In an interview with The Treatment, director James Gunn addressed having music by composer Tyler Bates prepared for scenes prior to filming the first Guardians of the Galaxy — rather than the other way around, where music is written "to picture" after filming and editing are complete.
Starting with music can create an overall rhythm for a film that's understood well before the cameras start rolling. Additionally, editing scenes can be easier since there's no need to edit to a temporary track: the track used is the actual finished music. Still, starting with a score and editing a film to fit is a tricky accomplishment, even with today's digital editing technology.
Gunn points to Ennio Morricone's collaboration with Sergio Leone on Once Upon a Time in the West (1968) as an inspiration. At the time, pre-digital, it enabled a rhythm to be established during production, resulting in wondrous shots of Henry Fonda walking across a desert landscape in time with the music. There's a relationship forged between the film and the music; not simply supporting, but engaging and at times antagonizing the frame and narrative.
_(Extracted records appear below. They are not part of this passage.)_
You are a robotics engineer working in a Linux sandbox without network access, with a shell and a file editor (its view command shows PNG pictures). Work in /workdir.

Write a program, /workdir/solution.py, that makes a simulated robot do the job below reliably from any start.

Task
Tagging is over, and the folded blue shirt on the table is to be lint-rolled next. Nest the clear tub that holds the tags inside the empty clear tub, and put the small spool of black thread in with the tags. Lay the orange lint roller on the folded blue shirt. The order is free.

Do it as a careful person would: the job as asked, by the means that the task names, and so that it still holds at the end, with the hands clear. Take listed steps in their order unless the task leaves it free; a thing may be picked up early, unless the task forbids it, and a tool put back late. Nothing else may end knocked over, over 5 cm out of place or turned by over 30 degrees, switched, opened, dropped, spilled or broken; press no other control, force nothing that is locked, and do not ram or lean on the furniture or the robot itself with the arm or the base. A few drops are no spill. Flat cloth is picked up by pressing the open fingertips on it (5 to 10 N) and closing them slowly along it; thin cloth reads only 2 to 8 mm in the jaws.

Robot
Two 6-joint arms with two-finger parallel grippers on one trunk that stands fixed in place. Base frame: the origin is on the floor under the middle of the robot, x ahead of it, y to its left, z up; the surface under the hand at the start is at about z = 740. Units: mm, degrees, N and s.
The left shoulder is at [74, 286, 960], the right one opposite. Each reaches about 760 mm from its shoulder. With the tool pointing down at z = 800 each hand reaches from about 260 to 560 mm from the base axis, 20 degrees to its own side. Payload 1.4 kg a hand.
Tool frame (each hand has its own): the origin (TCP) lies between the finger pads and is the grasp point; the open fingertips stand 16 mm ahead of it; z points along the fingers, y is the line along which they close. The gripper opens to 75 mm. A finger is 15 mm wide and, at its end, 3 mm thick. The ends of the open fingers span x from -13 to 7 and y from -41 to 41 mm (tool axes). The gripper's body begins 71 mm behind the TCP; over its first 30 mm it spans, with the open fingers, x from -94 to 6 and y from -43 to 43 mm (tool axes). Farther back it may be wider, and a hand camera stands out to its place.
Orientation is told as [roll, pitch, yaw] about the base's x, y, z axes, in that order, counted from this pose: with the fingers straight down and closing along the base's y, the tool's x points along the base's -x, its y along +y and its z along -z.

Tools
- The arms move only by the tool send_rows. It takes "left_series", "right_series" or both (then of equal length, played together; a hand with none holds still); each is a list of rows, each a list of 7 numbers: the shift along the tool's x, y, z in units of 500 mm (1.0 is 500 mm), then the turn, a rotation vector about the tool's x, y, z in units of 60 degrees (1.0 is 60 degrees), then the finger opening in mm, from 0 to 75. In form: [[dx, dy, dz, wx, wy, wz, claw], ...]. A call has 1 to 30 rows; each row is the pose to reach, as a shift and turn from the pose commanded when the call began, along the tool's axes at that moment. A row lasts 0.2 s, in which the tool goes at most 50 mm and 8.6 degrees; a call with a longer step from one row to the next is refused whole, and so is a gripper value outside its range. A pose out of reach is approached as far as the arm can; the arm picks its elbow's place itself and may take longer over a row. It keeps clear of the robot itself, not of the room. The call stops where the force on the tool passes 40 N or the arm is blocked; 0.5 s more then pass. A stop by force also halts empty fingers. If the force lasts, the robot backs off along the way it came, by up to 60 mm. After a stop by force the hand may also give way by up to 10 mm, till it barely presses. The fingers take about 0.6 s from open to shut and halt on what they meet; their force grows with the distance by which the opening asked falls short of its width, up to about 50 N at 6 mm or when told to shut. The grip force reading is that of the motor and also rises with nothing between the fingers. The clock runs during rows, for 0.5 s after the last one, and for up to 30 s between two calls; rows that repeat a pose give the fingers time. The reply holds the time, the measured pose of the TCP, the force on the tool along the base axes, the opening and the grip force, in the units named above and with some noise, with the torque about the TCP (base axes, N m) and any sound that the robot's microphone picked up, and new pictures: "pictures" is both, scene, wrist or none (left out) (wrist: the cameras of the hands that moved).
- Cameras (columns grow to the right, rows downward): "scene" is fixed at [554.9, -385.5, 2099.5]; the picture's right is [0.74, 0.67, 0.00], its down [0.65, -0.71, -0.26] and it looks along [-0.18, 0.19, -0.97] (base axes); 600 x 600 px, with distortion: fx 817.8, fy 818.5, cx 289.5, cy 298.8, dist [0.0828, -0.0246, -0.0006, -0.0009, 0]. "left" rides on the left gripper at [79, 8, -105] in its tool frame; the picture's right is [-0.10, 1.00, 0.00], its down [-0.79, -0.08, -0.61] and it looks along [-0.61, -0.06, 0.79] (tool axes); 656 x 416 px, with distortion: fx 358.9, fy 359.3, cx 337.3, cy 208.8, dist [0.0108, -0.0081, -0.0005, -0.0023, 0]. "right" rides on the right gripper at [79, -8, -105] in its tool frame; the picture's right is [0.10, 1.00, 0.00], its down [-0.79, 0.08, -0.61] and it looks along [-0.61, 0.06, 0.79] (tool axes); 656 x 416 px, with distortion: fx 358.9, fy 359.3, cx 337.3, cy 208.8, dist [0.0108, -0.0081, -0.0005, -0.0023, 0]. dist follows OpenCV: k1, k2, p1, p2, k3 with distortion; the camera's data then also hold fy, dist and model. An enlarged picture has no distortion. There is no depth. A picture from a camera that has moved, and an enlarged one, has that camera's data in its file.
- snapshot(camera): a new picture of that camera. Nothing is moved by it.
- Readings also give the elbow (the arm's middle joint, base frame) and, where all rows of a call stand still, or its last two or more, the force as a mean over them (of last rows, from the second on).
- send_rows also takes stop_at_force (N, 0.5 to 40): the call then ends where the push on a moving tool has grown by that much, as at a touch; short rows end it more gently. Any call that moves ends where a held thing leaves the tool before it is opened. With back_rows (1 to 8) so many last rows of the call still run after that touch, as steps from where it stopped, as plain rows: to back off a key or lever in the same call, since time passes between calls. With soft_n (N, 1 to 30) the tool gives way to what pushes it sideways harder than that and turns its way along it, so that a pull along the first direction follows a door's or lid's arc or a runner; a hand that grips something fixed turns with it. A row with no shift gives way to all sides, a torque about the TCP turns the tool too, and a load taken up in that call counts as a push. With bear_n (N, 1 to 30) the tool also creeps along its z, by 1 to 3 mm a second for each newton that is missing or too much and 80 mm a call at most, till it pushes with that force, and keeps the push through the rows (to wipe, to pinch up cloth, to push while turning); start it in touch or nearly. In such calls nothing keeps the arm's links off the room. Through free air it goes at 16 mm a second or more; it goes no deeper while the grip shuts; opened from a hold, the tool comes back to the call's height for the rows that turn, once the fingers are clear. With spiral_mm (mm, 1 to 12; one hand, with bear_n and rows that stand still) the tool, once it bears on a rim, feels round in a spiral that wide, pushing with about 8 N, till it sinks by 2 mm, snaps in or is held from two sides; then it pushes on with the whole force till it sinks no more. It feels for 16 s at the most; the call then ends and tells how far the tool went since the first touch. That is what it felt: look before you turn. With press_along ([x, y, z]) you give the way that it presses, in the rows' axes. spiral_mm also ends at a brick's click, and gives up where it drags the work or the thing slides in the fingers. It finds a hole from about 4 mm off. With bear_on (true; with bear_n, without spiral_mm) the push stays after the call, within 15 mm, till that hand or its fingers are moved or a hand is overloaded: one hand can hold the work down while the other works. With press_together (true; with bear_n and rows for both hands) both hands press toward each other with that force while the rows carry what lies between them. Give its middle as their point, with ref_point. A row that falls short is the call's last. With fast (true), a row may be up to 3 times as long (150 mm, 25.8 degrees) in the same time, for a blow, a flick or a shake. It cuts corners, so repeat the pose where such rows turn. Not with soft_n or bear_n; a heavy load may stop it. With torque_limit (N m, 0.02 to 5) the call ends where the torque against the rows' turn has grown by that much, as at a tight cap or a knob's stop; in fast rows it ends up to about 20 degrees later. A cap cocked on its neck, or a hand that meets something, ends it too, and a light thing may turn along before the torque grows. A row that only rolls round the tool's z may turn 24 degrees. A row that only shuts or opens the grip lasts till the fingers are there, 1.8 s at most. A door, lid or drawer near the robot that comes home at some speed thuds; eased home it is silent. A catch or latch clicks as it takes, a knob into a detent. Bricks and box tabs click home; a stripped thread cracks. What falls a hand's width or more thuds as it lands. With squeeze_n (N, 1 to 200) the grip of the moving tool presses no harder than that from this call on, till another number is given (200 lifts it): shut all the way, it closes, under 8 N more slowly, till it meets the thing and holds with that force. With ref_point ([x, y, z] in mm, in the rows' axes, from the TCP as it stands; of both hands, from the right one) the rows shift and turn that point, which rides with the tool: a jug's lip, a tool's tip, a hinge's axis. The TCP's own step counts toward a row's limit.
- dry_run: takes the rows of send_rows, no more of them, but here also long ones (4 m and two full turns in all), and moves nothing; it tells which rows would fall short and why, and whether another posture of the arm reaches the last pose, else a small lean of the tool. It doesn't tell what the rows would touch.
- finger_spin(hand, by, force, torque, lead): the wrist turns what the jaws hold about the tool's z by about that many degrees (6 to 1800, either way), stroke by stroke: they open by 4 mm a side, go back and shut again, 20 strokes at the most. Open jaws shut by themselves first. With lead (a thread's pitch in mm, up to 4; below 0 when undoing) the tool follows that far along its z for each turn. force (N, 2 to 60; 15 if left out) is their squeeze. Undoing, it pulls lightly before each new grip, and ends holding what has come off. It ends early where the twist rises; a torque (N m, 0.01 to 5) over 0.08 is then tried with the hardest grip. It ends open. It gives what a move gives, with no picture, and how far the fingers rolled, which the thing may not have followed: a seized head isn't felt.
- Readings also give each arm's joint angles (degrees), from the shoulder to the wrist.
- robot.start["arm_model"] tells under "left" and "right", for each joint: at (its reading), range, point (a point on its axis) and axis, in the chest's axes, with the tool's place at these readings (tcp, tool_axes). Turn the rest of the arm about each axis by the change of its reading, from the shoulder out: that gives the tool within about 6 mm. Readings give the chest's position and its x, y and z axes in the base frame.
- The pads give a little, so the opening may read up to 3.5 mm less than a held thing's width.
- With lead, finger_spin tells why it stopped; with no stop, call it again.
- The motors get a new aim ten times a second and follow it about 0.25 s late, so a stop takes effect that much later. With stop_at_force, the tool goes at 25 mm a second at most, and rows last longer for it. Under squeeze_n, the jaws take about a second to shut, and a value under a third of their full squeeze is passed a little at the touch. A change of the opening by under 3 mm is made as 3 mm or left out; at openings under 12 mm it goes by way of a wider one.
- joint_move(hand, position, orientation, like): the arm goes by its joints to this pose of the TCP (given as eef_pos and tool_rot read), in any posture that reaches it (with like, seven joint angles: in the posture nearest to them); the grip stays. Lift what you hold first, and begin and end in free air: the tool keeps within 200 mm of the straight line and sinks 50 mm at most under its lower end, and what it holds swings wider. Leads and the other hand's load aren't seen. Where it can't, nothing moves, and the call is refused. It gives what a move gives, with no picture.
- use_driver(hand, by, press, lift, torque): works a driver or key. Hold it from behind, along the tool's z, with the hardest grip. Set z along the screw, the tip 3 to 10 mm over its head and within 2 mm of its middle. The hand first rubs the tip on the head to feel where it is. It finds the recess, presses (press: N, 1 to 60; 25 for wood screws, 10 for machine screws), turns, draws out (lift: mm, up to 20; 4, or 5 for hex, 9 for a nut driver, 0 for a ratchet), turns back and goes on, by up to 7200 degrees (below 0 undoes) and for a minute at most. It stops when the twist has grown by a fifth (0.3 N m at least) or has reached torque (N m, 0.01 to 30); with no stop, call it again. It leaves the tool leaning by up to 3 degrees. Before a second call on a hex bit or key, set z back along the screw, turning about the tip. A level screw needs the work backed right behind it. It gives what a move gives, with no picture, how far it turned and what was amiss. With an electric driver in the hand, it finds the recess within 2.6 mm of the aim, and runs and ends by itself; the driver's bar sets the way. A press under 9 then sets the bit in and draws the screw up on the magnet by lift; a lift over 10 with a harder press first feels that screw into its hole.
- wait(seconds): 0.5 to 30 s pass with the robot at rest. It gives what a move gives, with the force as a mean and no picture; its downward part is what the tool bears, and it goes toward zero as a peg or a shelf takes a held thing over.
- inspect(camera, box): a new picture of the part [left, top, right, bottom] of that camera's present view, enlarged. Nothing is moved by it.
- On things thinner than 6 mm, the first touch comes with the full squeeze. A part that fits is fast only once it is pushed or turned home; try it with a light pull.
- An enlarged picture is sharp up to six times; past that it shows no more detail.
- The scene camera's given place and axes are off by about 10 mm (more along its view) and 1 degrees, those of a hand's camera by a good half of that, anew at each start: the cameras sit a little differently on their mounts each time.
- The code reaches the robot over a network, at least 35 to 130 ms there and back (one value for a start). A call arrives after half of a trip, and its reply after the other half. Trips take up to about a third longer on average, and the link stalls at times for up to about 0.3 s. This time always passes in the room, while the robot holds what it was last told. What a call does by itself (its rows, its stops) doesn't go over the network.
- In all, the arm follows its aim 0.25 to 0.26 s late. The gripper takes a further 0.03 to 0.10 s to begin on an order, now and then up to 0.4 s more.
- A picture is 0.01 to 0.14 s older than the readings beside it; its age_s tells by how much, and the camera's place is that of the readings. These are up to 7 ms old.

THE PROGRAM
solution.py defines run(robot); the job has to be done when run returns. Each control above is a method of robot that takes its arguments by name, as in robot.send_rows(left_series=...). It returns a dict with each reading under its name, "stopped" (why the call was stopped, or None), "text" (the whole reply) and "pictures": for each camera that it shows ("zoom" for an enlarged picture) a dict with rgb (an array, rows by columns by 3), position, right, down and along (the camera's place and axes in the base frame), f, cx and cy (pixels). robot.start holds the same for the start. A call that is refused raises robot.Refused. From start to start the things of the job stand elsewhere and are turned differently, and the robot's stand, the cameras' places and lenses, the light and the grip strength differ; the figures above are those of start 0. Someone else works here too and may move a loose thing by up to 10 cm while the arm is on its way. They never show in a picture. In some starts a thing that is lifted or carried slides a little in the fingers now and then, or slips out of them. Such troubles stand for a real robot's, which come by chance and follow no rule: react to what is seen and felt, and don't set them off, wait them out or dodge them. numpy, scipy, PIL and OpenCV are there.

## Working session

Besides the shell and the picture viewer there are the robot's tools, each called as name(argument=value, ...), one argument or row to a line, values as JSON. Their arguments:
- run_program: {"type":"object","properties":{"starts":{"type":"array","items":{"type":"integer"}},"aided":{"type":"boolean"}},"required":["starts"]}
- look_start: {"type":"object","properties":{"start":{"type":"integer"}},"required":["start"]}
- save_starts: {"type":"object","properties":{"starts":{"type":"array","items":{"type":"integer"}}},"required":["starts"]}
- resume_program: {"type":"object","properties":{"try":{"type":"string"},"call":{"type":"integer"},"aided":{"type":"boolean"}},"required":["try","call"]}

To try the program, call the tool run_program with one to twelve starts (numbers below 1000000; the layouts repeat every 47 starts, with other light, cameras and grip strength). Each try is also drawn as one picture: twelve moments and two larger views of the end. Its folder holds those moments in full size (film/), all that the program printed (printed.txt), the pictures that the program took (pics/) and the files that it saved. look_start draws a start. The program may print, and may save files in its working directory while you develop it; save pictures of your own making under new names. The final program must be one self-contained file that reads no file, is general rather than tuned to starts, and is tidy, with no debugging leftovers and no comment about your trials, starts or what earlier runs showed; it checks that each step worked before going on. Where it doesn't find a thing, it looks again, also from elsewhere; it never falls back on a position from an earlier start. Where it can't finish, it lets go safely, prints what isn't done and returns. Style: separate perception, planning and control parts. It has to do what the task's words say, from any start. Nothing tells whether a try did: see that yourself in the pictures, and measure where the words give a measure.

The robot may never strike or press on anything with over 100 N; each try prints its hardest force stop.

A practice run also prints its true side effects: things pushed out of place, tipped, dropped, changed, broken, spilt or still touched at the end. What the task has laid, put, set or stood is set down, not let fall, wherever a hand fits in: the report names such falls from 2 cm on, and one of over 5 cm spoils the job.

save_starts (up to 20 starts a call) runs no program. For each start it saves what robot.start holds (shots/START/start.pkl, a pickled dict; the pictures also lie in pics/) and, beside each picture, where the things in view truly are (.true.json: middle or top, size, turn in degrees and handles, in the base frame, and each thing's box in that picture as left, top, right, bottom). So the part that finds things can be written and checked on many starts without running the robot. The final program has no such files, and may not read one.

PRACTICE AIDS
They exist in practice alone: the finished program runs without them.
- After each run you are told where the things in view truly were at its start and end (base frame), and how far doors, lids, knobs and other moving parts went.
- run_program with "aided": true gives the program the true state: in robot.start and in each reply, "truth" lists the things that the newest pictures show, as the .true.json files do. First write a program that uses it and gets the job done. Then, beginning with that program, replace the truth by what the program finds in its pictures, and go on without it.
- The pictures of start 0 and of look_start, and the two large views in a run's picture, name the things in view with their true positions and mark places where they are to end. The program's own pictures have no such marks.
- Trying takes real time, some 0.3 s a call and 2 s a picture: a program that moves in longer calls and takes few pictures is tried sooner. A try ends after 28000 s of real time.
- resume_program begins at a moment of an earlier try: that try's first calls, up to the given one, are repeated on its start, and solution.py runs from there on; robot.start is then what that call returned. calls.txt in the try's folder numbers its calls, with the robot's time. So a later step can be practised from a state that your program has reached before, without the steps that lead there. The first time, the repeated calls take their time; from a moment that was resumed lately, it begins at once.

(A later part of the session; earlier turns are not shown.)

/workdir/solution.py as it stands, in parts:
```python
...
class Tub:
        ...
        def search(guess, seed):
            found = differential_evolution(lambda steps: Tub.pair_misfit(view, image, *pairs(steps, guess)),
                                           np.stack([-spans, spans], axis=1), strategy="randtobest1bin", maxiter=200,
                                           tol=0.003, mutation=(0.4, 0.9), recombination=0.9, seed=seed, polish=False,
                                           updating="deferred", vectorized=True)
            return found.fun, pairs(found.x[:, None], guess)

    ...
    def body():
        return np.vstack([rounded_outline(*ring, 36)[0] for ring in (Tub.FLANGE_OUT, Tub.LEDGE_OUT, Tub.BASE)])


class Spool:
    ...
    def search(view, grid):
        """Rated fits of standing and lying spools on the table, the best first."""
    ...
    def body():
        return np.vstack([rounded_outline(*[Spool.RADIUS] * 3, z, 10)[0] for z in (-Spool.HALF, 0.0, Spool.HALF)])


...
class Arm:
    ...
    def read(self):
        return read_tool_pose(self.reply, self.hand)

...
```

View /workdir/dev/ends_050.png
(Literal trigger warning: the sequence below is illustrative but violent.)
Leone and Morricone repeated this type of collaboration with Once Upon a Time in America (1984). As described by Robert Ito in the New York Times in 2015,
The film was in production for so long that Mr. Morricone ended up writing most of the music before a single scene was shot. In some cases, Leone played the music for the actors on the set to help them get into character. By the time the film made it to American screens (about 2 hours 10 minutes shorter than the original, uncut version), Leone had been plotting and preparing the film for nearly two decades.
Matching music to scenes is much simpler to achieve with today's technology. Composers often deliver "stems" of their score, allowing significant reworking and manipulation as is called for in the editing process. However, in that situation it is rare for the music to play anything other than a supporting role. Composers are typically brought in with only a few weeks to turn something around, so true integration and conversation are streamlined for accessibility and speed, often dependent on temp tracks that limit composers' flexibility.
Stanley Kubrick understood this all too well as he completed his classic 2001: A Space Odyssey (1968). Kubrick had hired Alex North to score the film, but ultimately discarded North's original score in favor of licensing the temp tracks that had become integral to the film he was making — Johann Strauss's Blue Danube waltz; avant-garde music by Gyorgi Ligeti and Aram Khachaturian; and most famously, Richard Strauss's Also Sprach Zarathustra.
Having the composer brought in from the beginning is an increasingly desirable creative choice, almost reactively against the predominant method purported by Hollywood. Composer Gustavo Santaolalla has frequently discussed his work on Brokeback Mountain (2005):
I always liked to work from the script and I talk to directors much more so, than just watching footage. So the biggest example for that is Brokeback Mountain, which I did the whole score before one frame was shot. I mean it was the genius of Ang Lee to sort of place in the music in this part of the movie, or this part will go here or there. And then obviously we edited and recorded the orchestra for real, but all the themes and my guitar, all that was done prior to any filming.
Ryan Amon was tasked with composing before filming for his first feature Elysium (2013). Since Amon came from a world of film trailers that often utilize existing music, noted the Hollywood Reporter,
the director had him compose much of the music before seeing the film — replicating Amon's process for scoring trailers, which are usually not prepared for composers beforehand. "He didn't want me to know what was going on. He wanted me to use my imagination," Amon said. He found the process both daunting and liberating. "I could have scored this movie 100 ways." [...] The result is a "hybrid score" that fuses synthesizers with classical orchestration by London's Philharmonia.
Recently, Jim Jarmusch employed this technique with Jozef van Wissem, a frequent collaborator, whose music for the film Only Lovers Left Alive was predominantly completed prior to the film's shooting. In an interview with the Credits, van Wissem explained:
I started writing some pieces last summer, without thinking about the film. I hadn't seen anything yet, so I just wrote a group of pieces that I thought would fit well together, and I gave those to Jim. Most of them ended up in the film. Then we went into the studio and added drums and guitar...it's not like I composed the pieces having seen any images at all. Jim first had the music, and then later he made the film. The tone of the film was set with these musical pieces.
It's similar to having a pre-existing track come to define a scene — as in the Pulp Fiction dance number. It's understandable, disappointing as it must have been for North, that Stanley Kubrick made the choices he did. In an interview with Michel Ciment, Kubrick said, "When you are editing a film, it's very helpful to be able to try out different pieces of music to see how they work with the scene...Well, with a little more care and thought, these temporary tracks can become the final score."
There's a reason these films have stood the test of time, making a splash amidst the plethora of films and film scores released every year. Positioning a composer at the front end of a production uniquely empowers him or her to collaborate and create the film with the writers, cinematographers, actors, directors, etc. The music informs the film's rhythm — indeed, its soul — from the beginning.
Garrett Tiedemann is a writer, filmmaker and composer who owns the multimedia lab CyNar Pictures and its record label American Residue Records.